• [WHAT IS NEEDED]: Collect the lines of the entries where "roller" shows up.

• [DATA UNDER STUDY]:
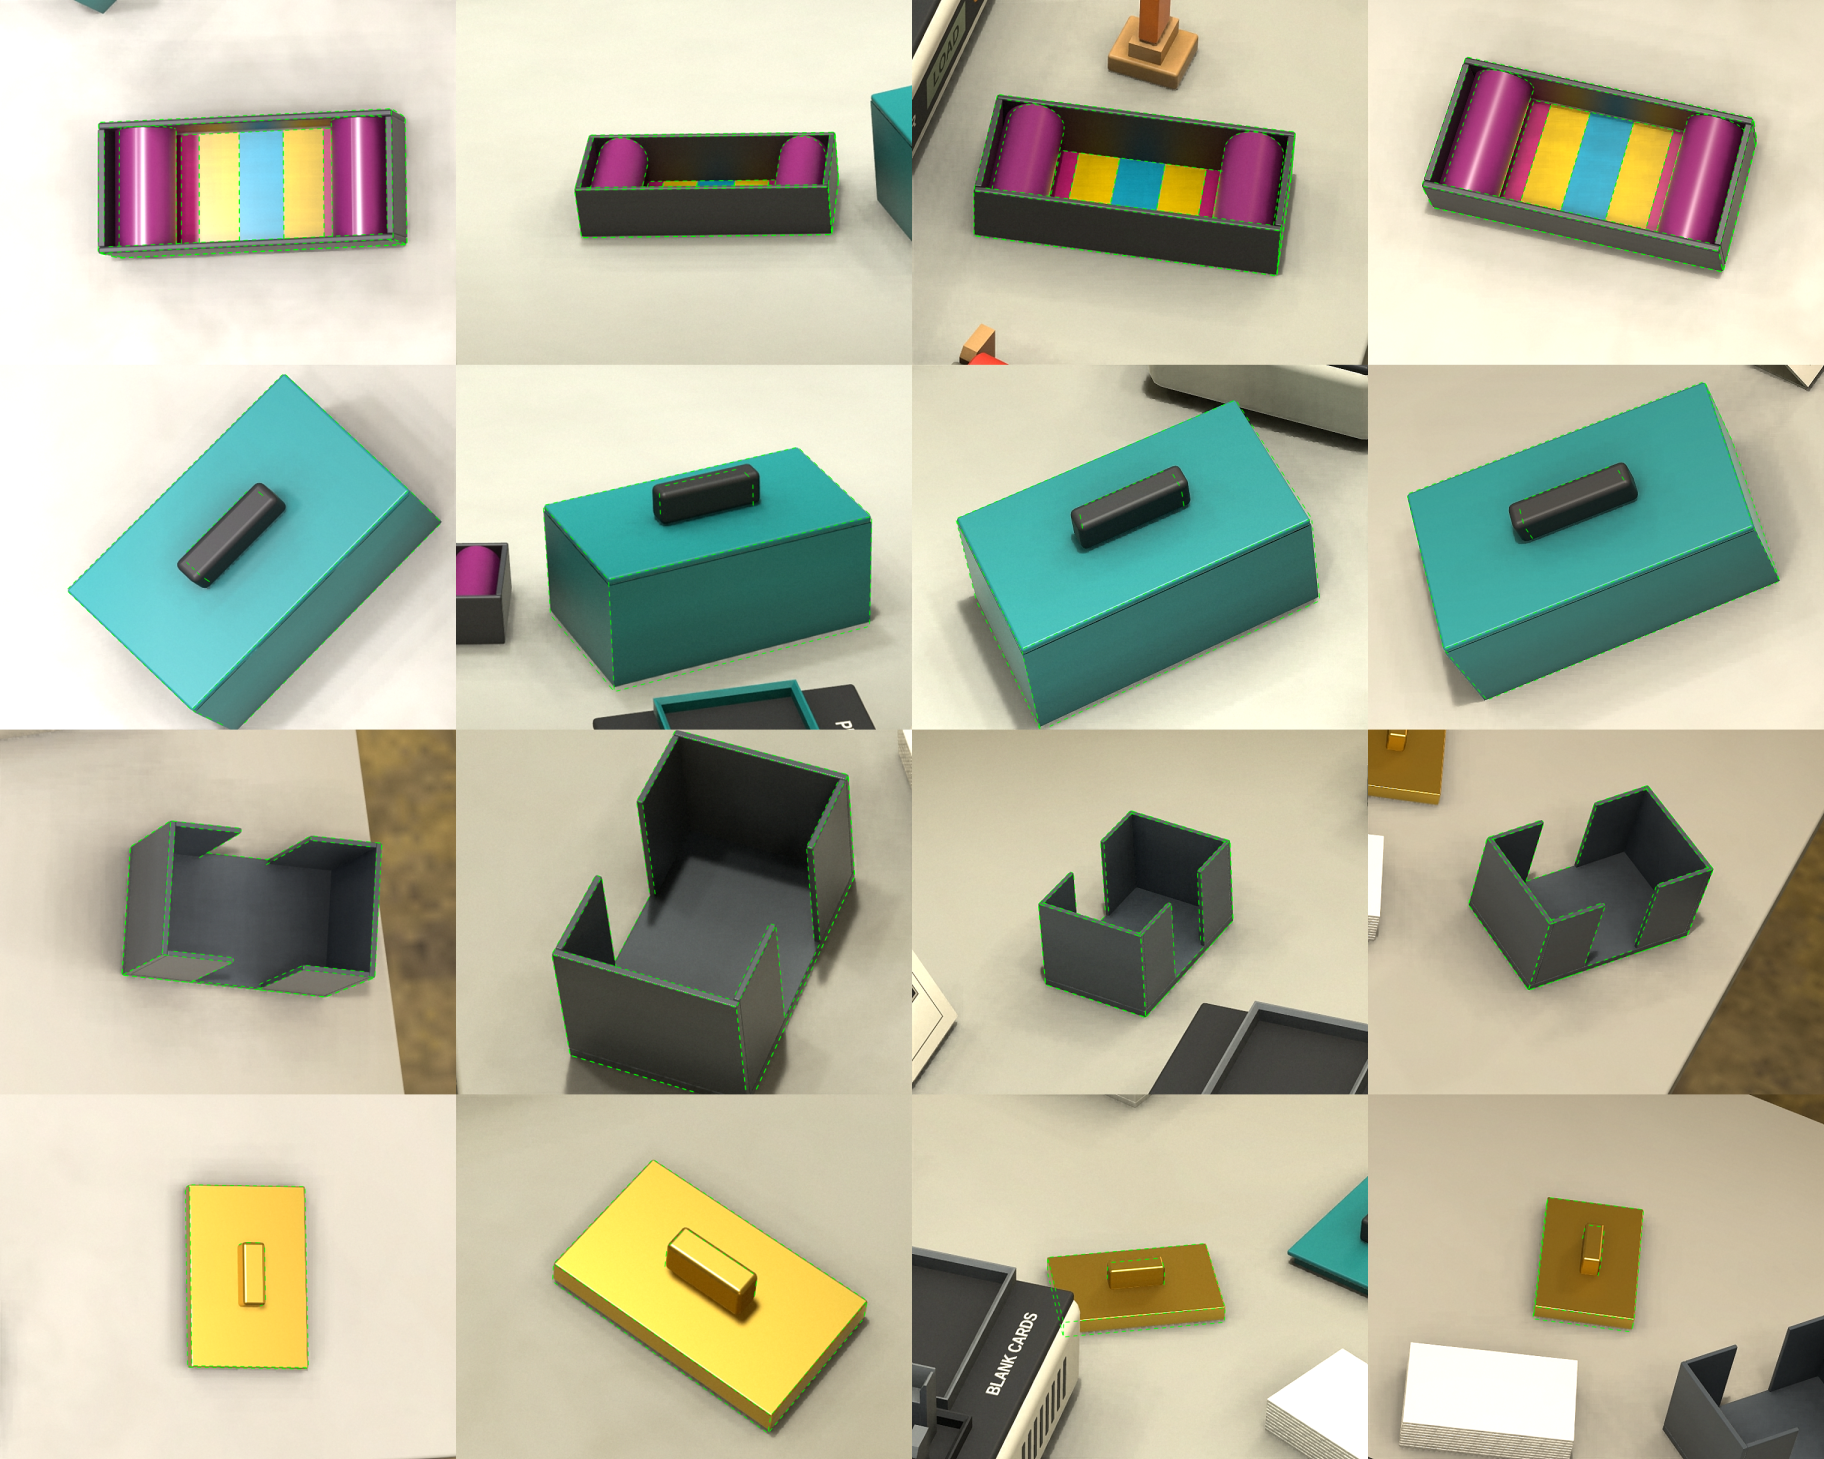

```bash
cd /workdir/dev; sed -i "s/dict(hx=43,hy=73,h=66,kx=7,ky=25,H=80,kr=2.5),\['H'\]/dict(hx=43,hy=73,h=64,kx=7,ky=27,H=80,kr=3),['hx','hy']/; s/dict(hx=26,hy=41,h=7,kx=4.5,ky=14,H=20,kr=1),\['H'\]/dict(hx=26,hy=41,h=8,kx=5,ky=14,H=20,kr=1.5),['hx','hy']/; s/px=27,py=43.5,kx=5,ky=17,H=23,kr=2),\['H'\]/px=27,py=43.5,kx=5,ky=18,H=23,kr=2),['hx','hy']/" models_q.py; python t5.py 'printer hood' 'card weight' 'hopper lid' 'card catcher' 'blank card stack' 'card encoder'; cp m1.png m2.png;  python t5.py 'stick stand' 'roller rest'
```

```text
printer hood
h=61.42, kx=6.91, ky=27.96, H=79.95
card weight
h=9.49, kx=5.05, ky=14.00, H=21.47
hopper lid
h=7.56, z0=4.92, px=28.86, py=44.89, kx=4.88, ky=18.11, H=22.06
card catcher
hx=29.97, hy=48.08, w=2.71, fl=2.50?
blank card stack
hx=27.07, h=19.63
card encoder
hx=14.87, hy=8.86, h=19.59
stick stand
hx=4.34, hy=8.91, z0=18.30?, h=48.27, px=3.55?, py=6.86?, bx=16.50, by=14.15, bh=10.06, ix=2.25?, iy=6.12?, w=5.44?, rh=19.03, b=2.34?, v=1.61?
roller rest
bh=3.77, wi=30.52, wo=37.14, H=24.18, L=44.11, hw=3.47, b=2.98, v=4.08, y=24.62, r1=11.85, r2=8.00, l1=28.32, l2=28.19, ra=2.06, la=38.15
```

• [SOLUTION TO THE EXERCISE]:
cd /workdir/dev; sed -i "s/dict(hx=43,hy=73,h=66,kx=7,ky=25,H=80,kr=2.5),\['H'\]/dict(hx=43,hy=73,h=64,kx=7,ky=27,H=80,kr=3),['hx','hy']/; s/dict(hx=26,hy=41,h=7,kx=4.5,ky=14,H=20,kr=1),\['H'\]/dict(hx=26,hy=41,h=8,kx=5,ky=14,H=20,kr=1.5),['hx','hy']/; s/px=27,py=43.5,kx=5,ky=17,H=23,kr=2),\['H'\]/px=27,py=43.5,kx=5,ky=18,H=23,kr=2),['hx','hy']/" models_q.py; python t5.py 'printer hood' 'card weight' 'hopper lid' 'card catcher' 'blank card stack' 'card encoder'; cp m1.png m2.png;  python t5.py 'stick stand' 'roller rest'
roller rest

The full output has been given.